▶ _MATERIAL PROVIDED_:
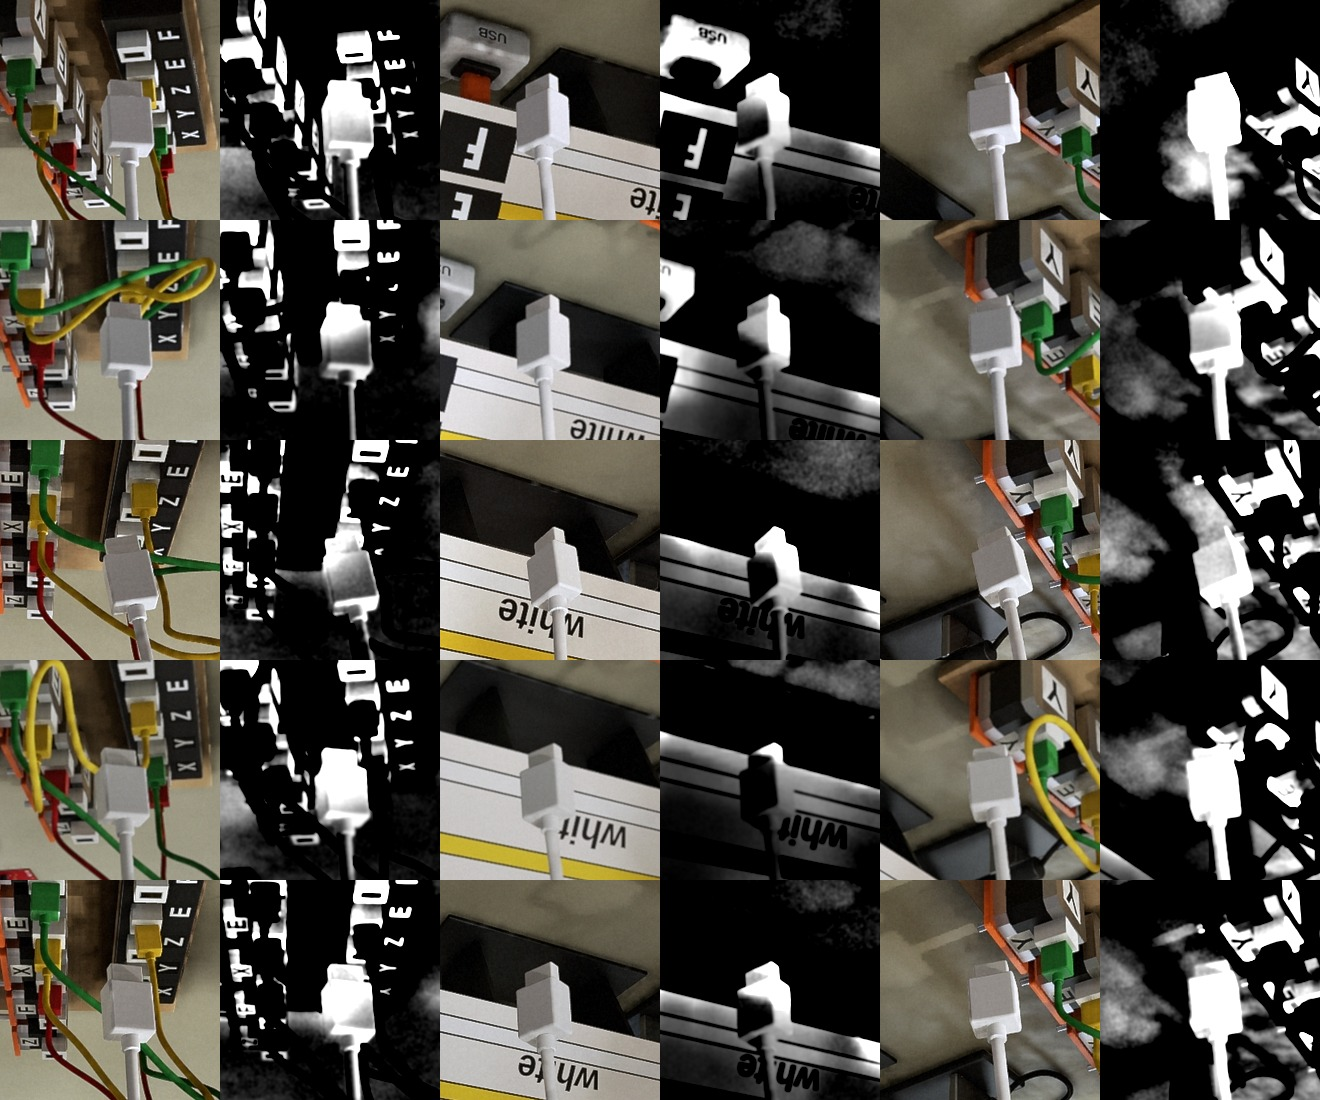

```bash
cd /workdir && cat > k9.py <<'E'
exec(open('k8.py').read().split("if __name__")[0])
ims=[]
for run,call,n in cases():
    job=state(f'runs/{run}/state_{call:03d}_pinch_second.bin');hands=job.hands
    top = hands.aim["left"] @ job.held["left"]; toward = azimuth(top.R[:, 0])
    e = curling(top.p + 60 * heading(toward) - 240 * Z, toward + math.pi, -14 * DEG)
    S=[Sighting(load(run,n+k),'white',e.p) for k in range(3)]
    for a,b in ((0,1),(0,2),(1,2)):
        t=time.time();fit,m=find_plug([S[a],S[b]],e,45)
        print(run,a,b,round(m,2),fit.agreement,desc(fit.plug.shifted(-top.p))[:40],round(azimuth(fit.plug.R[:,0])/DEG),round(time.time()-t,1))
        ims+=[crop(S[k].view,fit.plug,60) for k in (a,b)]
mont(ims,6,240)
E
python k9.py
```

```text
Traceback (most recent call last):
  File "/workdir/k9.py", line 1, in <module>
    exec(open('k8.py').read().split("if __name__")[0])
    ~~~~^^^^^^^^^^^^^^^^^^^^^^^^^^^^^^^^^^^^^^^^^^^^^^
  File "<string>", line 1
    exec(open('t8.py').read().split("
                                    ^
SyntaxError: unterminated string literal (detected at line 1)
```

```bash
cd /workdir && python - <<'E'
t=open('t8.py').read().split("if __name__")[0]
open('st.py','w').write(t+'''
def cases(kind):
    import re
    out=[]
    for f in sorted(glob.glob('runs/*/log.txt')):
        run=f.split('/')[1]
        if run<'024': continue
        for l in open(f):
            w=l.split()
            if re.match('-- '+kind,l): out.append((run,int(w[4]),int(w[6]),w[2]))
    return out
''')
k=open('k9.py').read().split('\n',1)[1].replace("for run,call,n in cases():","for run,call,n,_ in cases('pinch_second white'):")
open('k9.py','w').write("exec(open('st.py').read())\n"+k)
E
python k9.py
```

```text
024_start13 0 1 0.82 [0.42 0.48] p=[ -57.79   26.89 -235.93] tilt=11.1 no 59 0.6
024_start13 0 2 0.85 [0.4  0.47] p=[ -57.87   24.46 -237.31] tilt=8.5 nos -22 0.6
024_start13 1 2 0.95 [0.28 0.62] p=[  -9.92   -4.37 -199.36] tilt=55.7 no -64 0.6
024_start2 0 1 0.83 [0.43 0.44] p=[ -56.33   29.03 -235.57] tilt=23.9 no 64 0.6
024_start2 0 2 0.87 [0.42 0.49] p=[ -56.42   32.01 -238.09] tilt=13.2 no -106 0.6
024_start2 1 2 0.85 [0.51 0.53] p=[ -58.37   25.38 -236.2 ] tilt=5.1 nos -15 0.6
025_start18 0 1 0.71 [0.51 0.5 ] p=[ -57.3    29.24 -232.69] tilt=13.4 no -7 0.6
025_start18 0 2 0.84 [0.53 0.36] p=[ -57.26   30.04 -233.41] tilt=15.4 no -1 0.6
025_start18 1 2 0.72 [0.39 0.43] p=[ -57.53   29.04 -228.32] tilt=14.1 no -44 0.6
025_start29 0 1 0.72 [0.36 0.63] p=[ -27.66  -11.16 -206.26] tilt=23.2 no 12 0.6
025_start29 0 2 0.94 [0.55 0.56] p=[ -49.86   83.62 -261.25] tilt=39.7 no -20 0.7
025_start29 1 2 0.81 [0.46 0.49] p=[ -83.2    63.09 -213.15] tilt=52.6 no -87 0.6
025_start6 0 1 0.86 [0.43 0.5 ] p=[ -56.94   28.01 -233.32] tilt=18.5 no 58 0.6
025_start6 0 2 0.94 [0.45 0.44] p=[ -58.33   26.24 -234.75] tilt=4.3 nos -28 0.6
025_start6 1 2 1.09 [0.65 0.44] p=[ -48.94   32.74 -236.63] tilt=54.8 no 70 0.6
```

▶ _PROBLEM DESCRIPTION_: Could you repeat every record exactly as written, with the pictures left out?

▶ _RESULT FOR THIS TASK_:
```bash
cd /workdir && cat > k9.py <<'E'
exec(open('k8.py').read().split("if __name__")[0])
ims=[]
for run,call,n in cases():
    job=state(f'runs/{run}/state_{call:03d}_pinch_second.bin');hands=job.hands
    top = hands.aim["left"] @ job.held["left"]; toward = azimuth(top.R[:, 0])
    e = curling(top.p + 60 * heading(toward) - 240 * Z, toward + math.pi, -14 * DEG)
    S=[Sighting(load(run,n+k),'white',e.p) for k in range(3)]
    for a,b in ((0,1),(0,2),(1,2)):
        t=time.time();fit,m=find_plug([S[a],S[b]],e,45)
        print(run,a,b,round(m,2),fit.agreement,desc(fit.plug.shifted(-top.p))[:40],round(azimuth(fit.plug.R[:,0])/DEG),round(time.time()-t,1))
        ims+=[crop(S[k].view,fit.plug,60) for k in (a,b)]
mont(ims,6,240)
E
python k9.py
```

```text
Traceback (most recent call last):
  File "/workdir/k9.py", line 1, in <module>
    exec(open('k8.py').read().split("if __name__")[0])
    ~~~~^^^^^^^^^^^^^^^^^^^^^^^^^^^^^^^^^^^^^^^^^^^^^^
  File "<string>", line 1
    exec(open('t8.py').read().split("
                                    ^
SyntaxError: unterminated string literal (detected at line 1)
```

```bash
cd /workdir && python - <<'E'
t=open('t8.py').read().split("if __name__")[0]
open('st.py','w').write(t+'''
def cases(kind):
    import re
    out=[]
    for f in sorted(glob.glob('runs/*/log.txt')):
        run=f.split('/')[1]
        if run<'024': continue
        for l in open(f):
            w=l.split()
            if re.match('-- '+kind,l): out.append((run,int(w[4]),int(w[6]),w[2]))
    return out
''')
k=open('k9.py').read().split('\n',1)[1].replace("for run,call,n in cases():","for run,call,n,_ in cases('pinch_second white'):")
open('k9.py','w').write("exec(open('st.py').read())\n"+k)
E
python k9.py
```

```text
024_start13 0 1 0.82 [0.42 0.48] p=[ -57.79   26.89 -235.93] tilt=11.1 no 59 0.6
024_start13 0 2 0.85 [0.4  0.47] p=[ -57.87   24.46 -237.31] tilt=8.5 nos -22 0.6
024_start13 1 2 0.95 [0.28 0.62] p=[  -9.92   -4.37 -199.36] tilt=55.7 no -64 0.6
024_start2 0 1 0.83 [0.43 0.44] p=[ -56.33   29.03 -235.57] tilt=23.9 no 64 0.6
024_start2 0 2 0.87 [0.42 0.49] p=[ -56.42   32.01 -238.09] tilt=13.2 no -106 0.6
024_start2 1 2 0.85 [0.51 0.53] p=[ -58.37   25.38 -236.2 ] tilt=5.1 nos -15 0.6
025_start18 0 1 0.71 [0.51 0.5 ] p=[ -57.3    29.24 -232.69] tilt=13.4 no -7 0.6
025_start18 0 2 0.84 [0.53 0.36] p=[ -57.26   30.04 -233.41] tilt=15.4 no -1 0.6
025_start18 1 2 0.72 [0.39 0.43] p=[ -57.53   29.04 -228.32] tilt=14.1 no -44 0.6
025_start29 0 1 0.72 [0.36 0.63] p=[ -27.66  -11.16 -206.26] tilt=23.2 no 12 0.6
025_start29 0 2 0.94 [0.55 0.56] p=[ -49.86   83.62 -261.25] tilt=39.7 no -20 0.7
025_start29 1 2 0.81 [0.46 0.49] p=[ -83.2    63.09 -213.15] tilt=52.6 no -87 0.6
025_start6 0 1 0.86 [0.43 0.5 ] p=[ -56.94   28.01 -233.32] tilt=18.5 no 58 0.6
025_start6 0 2 0.94 [0.45 0.44] p=[ -58.33   26.24 -234.75] tilt=4.3 nos -28 0.6
025_start6 1 2 1.09 [0.65 0.44] p=[ -48.94   32.74 -236.63] tilt=54.8 no 70 0.6
```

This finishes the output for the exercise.